2012-07-11 Thread Krinkle
Replies inline.

On Jul 11, 2012, at 6:23 AM, jmccl...@hypergrove.com wrote:

 
 When you say Whether some Wikipedia's output is
 semantically correct is important, but (afaik) has *zero* relationship
 with Wikidata. And as such is not relevant here then I feel compelled
 to point out that an ontology is most certainly envisioned -- wikidata
 is implementing the SMW Property namespace! Undoubtedly it will use
 Category: for owl:Class representations, just like SMW. And builtin
 Datatypes, just like SMW. So, wikidata actually is *100%* concerned with
 the semantic web. 
 

I agree completely :). Wikidata will most certainly allow MediaWiki sites to
more easily output good and properly organized semantic data that is machine
readable and follows standards.

I am merely pointing out that, from what I've seen so far (note I am just
observing Wikidata, I'm not on their team or actively participate in its
development by other means) ..so far, that it is intended to allow including
data from a repository. And to allow that free of format constraints.

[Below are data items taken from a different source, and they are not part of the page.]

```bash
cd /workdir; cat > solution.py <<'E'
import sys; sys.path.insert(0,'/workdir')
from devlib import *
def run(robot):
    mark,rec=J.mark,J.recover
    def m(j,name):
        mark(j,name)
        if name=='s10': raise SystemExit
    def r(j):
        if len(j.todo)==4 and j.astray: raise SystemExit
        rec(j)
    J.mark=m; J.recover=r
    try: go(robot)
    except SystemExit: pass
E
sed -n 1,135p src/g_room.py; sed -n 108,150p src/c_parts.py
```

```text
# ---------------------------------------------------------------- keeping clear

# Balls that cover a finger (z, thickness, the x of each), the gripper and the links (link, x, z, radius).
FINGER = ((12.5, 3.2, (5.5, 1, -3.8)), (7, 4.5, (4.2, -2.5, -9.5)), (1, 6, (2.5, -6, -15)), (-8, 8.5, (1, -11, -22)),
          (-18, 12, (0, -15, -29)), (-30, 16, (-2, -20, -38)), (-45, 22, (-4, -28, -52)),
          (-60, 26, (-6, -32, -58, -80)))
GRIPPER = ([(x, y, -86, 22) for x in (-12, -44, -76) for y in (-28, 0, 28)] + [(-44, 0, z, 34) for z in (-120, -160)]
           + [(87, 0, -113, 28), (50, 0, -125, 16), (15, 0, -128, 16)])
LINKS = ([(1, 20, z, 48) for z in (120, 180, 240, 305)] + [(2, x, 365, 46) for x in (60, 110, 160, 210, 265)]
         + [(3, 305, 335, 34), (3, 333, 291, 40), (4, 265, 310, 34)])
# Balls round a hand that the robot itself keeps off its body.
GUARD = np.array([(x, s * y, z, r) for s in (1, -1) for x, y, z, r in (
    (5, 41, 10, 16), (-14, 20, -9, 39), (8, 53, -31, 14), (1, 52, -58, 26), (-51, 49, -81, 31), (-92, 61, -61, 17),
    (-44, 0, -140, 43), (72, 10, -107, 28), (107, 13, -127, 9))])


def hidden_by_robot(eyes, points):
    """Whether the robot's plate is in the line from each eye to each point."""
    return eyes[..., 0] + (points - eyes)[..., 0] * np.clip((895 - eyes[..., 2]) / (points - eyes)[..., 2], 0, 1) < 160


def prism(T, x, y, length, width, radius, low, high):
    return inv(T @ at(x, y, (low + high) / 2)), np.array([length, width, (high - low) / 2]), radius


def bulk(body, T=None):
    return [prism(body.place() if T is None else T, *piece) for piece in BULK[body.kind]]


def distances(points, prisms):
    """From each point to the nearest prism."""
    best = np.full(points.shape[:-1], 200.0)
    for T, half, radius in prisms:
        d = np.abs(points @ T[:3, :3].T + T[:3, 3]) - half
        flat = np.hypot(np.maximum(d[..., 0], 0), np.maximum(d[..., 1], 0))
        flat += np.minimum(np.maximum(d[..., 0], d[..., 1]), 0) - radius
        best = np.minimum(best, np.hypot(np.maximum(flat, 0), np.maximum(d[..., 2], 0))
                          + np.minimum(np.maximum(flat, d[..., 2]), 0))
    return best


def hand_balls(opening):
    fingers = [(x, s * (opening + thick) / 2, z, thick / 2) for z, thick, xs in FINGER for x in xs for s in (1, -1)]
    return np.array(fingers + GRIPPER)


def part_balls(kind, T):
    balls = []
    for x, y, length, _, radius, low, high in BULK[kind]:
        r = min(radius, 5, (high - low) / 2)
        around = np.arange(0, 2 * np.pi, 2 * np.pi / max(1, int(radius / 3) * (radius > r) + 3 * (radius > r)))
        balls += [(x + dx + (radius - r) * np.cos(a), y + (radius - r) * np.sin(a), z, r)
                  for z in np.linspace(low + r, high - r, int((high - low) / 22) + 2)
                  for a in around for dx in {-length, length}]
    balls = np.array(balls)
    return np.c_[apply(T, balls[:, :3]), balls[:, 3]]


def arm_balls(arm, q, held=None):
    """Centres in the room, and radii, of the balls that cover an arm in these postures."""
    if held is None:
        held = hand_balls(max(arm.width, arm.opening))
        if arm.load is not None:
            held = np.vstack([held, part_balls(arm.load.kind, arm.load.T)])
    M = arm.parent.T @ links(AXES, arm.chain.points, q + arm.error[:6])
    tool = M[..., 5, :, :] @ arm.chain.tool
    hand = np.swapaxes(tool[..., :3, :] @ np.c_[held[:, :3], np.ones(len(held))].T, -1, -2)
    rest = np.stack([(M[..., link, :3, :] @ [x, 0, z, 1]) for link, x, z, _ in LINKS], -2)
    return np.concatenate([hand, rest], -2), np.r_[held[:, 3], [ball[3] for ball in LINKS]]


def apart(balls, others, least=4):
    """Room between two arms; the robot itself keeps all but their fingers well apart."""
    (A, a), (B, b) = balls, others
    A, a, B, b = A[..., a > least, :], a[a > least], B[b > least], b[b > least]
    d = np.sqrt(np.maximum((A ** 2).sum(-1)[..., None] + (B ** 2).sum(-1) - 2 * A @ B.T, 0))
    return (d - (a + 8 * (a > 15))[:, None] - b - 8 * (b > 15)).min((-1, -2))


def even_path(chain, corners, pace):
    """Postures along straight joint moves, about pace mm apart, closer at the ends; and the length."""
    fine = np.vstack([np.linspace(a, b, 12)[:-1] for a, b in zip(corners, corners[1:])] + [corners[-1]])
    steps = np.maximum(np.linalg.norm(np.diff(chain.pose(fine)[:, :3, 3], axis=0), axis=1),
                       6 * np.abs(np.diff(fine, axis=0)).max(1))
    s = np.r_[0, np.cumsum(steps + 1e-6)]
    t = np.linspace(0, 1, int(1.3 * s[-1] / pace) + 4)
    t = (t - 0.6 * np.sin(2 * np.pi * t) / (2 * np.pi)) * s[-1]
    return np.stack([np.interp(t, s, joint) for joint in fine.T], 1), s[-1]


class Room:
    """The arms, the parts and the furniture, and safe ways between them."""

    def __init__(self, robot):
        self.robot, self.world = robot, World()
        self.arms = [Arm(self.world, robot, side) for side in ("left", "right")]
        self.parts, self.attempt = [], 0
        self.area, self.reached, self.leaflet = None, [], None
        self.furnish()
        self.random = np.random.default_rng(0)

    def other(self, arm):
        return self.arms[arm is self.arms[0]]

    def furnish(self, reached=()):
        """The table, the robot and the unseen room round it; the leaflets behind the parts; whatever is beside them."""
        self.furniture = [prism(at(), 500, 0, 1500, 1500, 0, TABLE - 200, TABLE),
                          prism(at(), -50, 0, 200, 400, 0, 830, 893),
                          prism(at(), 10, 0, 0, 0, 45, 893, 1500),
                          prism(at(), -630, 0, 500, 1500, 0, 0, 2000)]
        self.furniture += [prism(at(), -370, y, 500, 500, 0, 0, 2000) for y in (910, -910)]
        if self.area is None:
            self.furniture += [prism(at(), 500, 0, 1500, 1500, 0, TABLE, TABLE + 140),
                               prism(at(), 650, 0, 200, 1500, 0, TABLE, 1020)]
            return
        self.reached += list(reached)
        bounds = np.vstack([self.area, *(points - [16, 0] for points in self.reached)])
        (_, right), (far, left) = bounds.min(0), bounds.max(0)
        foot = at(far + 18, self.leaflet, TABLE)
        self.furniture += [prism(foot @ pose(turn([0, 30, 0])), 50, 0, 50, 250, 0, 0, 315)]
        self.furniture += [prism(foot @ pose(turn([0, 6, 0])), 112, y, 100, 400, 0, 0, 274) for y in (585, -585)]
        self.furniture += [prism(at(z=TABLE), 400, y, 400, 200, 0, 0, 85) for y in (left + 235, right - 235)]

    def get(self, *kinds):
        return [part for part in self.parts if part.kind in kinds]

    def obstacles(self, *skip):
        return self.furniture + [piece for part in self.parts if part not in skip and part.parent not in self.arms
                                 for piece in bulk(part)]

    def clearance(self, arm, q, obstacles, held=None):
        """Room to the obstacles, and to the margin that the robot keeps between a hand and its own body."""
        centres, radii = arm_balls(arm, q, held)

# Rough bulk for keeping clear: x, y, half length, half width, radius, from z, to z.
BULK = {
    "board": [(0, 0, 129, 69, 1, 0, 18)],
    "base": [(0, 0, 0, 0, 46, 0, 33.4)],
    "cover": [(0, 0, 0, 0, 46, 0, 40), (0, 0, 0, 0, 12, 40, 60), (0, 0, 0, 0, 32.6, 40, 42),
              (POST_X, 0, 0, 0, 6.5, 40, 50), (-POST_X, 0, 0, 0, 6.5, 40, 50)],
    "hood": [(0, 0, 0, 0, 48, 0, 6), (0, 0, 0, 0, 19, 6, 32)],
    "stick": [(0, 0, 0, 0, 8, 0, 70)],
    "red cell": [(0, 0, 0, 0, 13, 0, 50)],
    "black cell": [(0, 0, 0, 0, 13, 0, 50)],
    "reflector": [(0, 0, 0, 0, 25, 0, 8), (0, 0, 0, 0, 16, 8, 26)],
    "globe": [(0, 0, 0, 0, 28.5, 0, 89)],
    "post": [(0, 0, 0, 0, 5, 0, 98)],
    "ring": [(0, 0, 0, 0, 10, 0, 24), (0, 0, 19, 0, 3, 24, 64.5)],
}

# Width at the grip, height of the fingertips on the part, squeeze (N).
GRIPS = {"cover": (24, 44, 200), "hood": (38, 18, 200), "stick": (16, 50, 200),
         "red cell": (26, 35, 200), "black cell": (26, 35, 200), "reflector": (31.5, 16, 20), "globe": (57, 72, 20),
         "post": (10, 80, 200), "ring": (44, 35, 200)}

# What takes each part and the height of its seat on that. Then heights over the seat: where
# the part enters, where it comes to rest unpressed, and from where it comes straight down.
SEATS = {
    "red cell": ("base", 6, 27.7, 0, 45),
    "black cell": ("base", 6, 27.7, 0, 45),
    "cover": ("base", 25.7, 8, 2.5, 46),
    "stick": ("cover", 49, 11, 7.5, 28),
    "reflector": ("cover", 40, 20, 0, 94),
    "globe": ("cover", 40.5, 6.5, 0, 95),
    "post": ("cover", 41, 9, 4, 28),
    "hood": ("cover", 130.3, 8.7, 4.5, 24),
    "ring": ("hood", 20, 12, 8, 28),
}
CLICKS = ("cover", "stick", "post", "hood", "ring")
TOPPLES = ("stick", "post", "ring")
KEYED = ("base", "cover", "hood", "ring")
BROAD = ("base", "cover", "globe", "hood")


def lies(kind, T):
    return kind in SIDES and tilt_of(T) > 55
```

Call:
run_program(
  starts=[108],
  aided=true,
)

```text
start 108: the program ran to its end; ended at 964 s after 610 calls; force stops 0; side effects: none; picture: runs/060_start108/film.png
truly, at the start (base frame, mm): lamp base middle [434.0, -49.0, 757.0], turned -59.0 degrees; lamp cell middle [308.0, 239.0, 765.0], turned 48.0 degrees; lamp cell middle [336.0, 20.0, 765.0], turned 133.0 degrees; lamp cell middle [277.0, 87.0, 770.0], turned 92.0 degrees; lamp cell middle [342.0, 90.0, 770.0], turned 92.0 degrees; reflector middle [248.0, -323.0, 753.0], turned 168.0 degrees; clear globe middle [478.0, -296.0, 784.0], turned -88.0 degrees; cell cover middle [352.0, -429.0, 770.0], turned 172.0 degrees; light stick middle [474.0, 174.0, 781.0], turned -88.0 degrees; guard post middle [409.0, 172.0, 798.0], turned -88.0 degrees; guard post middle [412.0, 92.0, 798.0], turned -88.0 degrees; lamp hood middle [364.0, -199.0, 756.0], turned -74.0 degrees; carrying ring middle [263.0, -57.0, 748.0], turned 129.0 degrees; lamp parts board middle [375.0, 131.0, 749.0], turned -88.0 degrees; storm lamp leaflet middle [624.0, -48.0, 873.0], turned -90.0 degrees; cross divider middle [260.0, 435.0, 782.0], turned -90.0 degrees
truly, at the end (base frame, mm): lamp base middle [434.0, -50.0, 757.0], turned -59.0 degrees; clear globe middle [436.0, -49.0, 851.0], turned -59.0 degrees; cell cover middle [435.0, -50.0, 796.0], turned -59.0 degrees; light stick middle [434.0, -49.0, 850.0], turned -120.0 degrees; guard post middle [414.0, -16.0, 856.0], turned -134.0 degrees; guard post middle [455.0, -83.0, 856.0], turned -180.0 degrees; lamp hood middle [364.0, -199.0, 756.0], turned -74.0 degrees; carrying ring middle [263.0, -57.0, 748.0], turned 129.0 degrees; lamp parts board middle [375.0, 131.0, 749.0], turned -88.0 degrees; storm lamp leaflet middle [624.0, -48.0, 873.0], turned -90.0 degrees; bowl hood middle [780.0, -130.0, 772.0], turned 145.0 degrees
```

For example, one popular example used is the population of Berlin. I may want to
retrieve the raw number, of formatted according to the user language. Or perhaps
I want to output a table in an article with the yearly population numbers of the
last 20 years and then add ref invocations for the sources as known to
Wikidata.

Or perhaps I want an estimate of different sources (some source may indicate the
population at 2011-01-01 to be number X, another organization may have a
different method and came up with a different number at a different date in
2011). Or a range. Etc. Many variations possible.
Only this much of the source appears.